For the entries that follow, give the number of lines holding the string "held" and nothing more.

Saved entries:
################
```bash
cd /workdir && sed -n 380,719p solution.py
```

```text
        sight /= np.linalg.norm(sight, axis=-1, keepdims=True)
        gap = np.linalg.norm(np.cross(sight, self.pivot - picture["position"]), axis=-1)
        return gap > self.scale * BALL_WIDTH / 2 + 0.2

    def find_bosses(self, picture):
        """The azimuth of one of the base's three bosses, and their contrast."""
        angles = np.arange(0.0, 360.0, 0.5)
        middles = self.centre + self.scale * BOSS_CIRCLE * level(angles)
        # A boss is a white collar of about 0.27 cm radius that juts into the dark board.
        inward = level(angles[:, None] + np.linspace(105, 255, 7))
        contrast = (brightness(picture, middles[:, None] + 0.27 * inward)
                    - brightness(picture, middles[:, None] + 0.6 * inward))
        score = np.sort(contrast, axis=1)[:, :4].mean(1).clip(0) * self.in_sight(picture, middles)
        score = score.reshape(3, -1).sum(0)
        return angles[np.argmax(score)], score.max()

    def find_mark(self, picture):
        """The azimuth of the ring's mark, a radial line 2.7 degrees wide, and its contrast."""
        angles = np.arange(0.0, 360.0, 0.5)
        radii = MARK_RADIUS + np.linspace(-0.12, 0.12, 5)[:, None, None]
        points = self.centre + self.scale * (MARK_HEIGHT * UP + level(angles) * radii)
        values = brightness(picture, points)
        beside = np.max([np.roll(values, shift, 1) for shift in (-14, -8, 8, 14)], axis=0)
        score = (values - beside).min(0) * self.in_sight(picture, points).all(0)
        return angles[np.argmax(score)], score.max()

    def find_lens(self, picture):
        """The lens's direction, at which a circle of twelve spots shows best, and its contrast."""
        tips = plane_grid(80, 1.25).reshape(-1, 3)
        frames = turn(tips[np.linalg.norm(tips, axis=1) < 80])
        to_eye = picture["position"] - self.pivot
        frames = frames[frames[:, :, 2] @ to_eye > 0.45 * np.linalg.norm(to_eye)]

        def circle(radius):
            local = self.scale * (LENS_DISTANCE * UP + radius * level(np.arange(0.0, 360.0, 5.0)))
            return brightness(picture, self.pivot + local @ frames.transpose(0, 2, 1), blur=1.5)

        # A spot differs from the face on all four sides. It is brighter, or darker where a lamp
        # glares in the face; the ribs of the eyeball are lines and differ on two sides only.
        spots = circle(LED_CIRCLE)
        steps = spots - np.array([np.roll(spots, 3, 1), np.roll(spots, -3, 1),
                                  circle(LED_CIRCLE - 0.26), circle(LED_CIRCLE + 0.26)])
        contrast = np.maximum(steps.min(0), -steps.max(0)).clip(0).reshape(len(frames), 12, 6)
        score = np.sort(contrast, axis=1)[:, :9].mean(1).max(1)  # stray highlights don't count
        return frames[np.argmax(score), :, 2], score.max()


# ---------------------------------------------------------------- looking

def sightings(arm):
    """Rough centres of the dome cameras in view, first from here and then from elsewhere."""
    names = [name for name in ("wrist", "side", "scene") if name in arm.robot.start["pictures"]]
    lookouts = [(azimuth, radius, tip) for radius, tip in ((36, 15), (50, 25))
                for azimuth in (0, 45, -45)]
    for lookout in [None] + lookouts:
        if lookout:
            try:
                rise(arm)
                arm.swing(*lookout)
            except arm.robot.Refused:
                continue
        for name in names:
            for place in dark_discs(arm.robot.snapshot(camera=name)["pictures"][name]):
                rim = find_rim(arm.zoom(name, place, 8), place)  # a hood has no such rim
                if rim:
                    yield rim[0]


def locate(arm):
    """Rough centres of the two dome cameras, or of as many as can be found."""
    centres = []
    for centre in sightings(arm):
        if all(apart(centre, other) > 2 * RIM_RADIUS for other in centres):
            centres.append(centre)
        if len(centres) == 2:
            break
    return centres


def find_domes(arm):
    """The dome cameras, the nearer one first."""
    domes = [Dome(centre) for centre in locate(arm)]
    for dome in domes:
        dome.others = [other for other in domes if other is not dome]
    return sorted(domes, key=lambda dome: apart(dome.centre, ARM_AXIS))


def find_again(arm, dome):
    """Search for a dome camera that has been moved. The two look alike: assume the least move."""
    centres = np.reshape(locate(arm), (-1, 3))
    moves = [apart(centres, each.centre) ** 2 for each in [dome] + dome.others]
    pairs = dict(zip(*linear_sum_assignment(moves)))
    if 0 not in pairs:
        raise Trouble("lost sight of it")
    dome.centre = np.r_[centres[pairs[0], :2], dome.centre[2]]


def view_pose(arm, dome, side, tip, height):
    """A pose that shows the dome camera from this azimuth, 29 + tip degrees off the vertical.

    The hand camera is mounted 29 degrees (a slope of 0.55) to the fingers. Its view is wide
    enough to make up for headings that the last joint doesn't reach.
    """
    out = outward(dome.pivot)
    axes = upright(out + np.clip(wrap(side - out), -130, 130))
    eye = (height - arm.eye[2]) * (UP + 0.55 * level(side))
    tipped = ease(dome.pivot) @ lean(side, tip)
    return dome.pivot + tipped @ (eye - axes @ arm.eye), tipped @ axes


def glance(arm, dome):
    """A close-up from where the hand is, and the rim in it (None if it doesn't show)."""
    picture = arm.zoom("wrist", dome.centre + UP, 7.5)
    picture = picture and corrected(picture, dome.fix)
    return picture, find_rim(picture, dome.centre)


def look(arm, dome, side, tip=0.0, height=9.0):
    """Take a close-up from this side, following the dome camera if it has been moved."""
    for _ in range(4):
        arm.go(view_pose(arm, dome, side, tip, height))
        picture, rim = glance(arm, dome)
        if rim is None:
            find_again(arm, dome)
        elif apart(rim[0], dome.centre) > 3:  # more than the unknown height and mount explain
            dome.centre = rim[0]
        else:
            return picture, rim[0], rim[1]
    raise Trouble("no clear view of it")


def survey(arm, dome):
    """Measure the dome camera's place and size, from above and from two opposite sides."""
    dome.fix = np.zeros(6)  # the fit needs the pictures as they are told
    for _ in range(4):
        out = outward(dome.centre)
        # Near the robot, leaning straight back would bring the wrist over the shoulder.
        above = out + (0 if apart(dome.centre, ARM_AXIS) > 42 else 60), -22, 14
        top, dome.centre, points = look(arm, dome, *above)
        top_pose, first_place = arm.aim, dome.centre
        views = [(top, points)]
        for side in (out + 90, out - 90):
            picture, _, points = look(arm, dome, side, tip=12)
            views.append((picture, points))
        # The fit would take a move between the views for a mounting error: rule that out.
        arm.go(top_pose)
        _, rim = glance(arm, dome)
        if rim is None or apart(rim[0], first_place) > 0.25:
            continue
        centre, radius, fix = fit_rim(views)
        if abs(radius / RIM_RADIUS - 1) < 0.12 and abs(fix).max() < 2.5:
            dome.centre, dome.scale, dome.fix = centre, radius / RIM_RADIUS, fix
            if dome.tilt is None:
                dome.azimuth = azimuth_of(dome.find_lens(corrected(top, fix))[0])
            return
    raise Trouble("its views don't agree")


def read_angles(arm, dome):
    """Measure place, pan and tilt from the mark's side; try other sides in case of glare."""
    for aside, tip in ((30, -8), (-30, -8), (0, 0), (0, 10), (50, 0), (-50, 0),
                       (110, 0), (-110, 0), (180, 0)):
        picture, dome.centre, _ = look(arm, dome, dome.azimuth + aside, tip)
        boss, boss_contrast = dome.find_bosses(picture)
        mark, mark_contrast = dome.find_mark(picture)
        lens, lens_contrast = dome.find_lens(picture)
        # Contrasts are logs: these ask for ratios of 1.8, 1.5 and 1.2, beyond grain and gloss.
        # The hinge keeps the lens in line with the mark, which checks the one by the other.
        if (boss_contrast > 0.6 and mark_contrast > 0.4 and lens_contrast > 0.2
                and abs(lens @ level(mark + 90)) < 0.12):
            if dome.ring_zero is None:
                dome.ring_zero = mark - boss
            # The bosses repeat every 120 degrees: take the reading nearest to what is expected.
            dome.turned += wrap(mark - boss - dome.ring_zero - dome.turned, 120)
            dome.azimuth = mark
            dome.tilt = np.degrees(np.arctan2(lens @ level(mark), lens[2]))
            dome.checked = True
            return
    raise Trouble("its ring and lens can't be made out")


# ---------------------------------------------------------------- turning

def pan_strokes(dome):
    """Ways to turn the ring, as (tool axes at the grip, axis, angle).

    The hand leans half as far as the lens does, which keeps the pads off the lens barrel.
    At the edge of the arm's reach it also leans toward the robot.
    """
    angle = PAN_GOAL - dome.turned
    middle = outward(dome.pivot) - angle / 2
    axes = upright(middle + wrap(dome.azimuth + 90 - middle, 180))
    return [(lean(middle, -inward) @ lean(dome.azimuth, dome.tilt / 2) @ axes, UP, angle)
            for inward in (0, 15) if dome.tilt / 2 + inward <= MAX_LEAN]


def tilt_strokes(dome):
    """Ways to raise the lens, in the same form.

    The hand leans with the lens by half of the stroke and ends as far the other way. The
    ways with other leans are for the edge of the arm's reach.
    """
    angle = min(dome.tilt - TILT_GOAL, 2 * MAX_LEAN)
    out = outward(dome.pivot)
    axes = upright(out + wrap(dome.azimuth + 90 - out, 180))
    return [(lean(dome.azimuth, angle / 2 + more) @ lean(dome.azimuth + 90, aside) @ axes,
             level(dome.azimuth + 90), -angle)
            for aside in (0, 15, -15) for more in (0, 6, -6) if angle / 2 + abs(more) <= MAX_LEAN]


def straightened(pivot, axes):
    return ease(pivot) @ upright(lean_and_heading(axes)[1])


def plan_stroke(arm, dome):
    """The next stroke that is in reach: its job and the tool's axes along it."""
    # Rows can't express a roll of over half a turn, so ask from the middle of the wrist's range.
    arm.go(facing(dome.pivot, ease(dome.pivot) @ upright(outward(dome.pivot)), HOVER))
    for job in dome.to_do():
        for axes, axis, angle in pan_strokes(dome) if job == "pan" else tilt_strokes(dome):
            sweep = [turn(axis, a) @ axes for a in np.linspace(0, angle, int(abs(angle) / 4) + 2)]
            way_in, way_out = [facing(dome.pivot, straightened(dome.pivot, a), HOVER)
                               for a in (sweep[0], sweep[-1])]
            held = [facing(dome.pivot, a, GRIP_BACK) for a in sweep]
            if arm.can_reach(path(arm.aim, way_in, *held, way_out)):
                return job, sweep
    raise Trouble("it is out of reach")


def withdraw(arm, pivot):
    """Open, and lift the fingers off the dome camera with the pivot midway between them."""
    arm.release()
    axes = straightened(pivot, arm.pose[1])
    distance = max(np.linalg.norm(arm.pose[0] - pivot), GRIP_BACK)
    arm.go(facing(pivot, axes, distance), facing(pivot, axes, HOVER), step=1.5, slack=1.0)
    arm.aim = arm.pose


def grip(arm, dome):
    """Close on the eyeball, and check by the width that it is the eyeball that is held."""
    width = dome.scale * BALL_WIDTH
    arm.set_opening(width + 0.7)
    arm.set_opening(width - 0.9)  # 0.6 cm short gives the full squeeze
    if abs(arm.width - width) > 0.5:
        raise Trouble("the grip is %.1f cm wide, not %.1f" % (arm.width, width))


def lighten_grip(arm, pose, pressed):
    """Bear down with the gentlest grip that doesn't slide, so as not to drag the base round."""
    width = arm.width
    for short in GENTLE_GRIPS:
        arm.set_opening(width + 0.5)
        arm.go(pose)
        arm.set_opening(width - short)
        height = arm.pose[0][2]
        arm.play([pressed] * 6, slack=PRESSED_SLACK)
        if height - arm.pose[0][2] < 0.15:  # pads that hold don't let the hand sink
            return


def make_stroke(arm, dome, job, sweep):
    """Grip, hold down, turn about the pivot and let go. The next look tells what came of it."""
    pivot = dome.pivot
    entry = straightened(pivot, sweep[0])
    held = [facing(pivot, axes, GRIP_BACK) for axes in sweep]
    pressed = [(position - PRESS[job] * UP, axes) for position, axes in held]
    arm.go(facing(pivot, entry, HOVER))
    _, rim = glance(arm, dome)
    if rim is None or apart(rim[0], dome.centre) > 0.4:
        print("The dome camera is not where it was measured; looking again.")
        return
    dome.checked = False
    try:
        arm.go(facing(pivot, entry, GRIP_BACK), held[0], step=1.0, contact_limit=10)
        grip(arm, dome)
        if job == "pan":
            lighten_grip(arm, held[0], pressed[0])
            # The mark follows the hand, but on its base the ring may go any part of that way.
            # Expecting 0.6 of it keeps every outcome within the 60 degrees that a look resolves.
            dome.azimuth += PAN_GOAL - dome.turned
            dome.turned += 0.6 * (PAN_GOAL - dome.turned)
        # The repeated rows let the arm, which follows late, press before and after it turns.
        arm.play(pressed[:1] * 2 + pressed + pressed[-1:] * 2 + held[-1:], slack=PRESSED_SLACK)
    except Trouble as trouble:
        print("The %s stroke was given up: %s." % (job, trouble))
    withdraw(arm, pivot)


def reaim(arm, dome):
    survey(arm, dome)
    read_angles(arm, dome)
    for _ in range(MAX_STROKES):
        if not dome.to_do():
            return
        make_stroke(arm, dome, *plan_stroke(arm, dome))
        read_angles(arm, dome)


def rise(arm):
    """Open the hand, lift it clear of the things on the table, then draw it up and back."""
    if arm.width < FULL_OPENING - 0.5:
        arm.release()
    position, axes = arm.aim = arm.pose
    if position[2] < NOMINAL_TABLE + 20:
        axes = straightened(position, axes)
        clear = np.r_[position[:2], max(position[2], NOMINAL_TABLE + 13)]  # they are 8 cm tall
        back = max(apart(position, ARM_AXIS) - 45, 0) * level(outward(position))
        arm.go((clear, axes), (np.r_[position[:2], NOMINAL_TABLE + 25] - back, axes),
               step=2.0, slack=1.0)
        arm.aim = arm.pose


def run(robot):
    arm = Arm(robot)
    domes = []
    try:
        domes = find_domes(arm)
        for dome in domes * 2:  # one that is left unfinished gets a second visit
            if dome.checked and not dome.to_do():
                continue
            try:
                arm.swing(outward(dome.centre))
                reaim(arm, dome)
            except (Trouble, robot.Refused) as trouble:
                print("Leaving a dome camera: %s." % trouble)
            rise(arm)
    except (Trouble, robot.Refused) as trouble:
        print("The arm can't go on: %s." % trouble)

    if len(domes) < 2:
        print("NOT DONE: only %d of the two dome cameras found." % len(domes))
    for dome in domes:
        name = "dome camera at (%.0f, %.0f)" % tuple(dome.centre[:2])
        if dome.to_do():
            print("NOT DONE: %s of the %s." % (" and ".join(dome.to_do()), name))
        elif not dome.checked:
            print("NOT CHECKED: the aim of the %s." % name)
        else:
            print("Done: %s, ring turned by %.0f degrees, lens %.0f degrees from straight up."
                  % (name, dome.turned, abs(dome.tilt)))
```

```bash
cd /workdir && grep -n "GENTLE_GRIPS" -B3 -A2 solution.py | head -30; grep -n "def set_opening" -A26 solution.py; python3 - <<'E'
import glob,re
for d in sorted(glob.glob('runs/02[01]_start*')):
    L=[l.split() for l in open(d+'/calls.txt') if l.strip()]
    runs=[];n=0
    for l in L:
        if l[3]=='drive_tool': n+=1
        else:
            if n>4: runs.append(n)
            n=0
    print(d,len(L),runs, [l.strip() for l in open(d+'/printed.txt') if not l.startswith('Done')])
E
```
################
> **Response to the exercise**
8